Въ мартовской книгѣ Современника за 1849 годъ появляется статья — О назначеніи русскихъ университетовъ. Статья безъ подписи, авторъ ея Давыдовъ, но вдохновитель и весьма серьезный участникъ въ содержаніи — самъ министръ. Статья прямо и начинается съ заявленія о слухахъ, стремится доказать ихъ неосновательность и защищать университеты отъ какихъ бы то ни было подозрѣній въ революціонныхъ затѣяхъ. Напротивъ, именно университетамъ русское общество обязано своимъ образованіемъ, глубокимъ просвѣщеніемъ. Порицатели университетовъ не имѣютъ, понятія ни объ ихъ благодѣяніяхъ, ни о совершенно благонамѣренномъ составѣ профессоровъ и студентовъ, т. е. о подавляющемъ большинствѣ дворянъ среди учащихся и о половинѣ ихъ среди учащихъ. Статья походъ противъ университетовъ признаетъ «борьбой тьмы со свѣтомъ».

Бутурлинъ, издавна питавшій неистребимую ненависть къ университетамъ, не могъ допустить подобнаго посягательства, да еще публичнаго, на свои принципы. Комитетъ доложилъ государю о статьѣ Современника, и 24 марта послѣдовало распоряженіе — впредь ничего не допускать въ печати на счетъ правительственныхъ учрежденій, а 21 апрѣля состоялось повелѣніе: «Всѣ статьи въ журналахъ за университеты и противъ нихъ рѣшительно воспрещаются въ печати»[51] Уварову сдѣланъ запросъ отъ комитета и статья объявлена неприличною. Уваровъ вошелъ къ государю съ докладной запиской, усердно доказывалъ благонамѣренность статьи, принималъ на себя всю отвѣтственность, не скрывалъ своего щекотливаго положенія, какъ начальника цензуры рядомъ съ комитетомъ второго апрѣля.

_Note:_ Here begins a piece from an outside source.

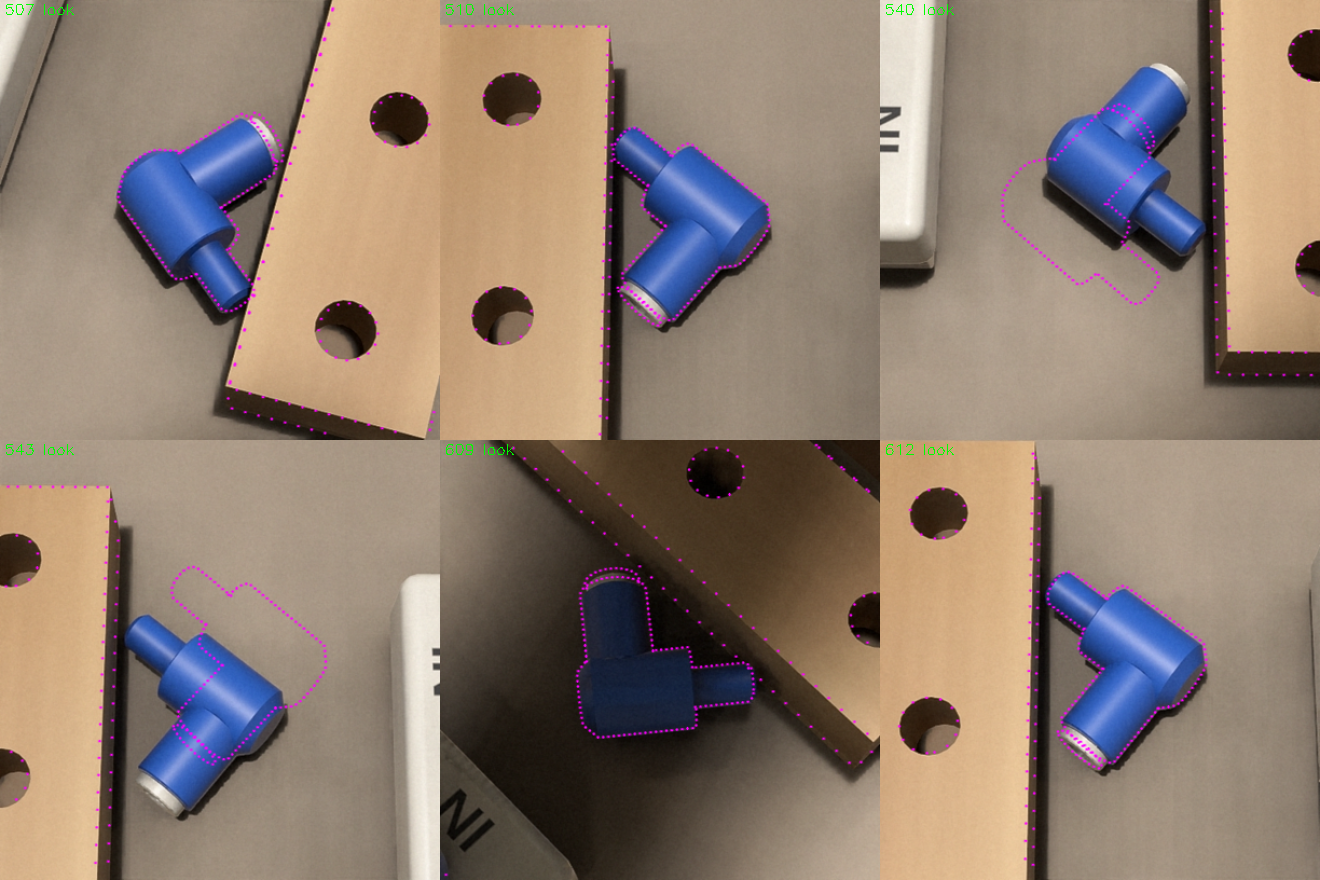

Представленія Уварова не имѣли успѣха и его смѣнилъ кн. Ширинскій-Шихматовъ[52]. Этотъ не помышлялъ становиться въ оппозицію какимъ бы то ни было усмотрѣніямъ комитета и съ готовностью шелъ имъ на встрѣчу. Именно во время его управленія изобрѣтательность цензуры достигла сказочнаго совершенства и именно Шихматову принадлежитъ честь систематической отравы такихъ «либераловъ», какъ Булгаринъ и Гречъ.

Замѣчательно, однимъ изъ тлетворнѣйшихъ источниковъ нравственной заразы въ описываемую эпоху считался классицизмъ. Статья Современника принуждена защищать греческій и латинскій языки противъ обскурантовъ. Они находили, что «самые кровожадные изверги французской революціи были глубоко ученые латинисты» и дѣйствовали по урокамъ римскихъ писателей. Доводы Уварова не разубѣдили цензуры и особенно Бутурлинскаго комитета. Цензура не пропускаетъ даже объявленія о книгѣ, посвященной Аѳинской республикѣ. Эти два слова являются совершенно неблагопристойными. Такой же участи подвергается слово Демосъ. Вообще гражданскія преданія древняго міра кажутся предосудительными, но зато объ убитыхъ римскихъ императорахъ нельзя говорить: они убиты, — они погибли[53].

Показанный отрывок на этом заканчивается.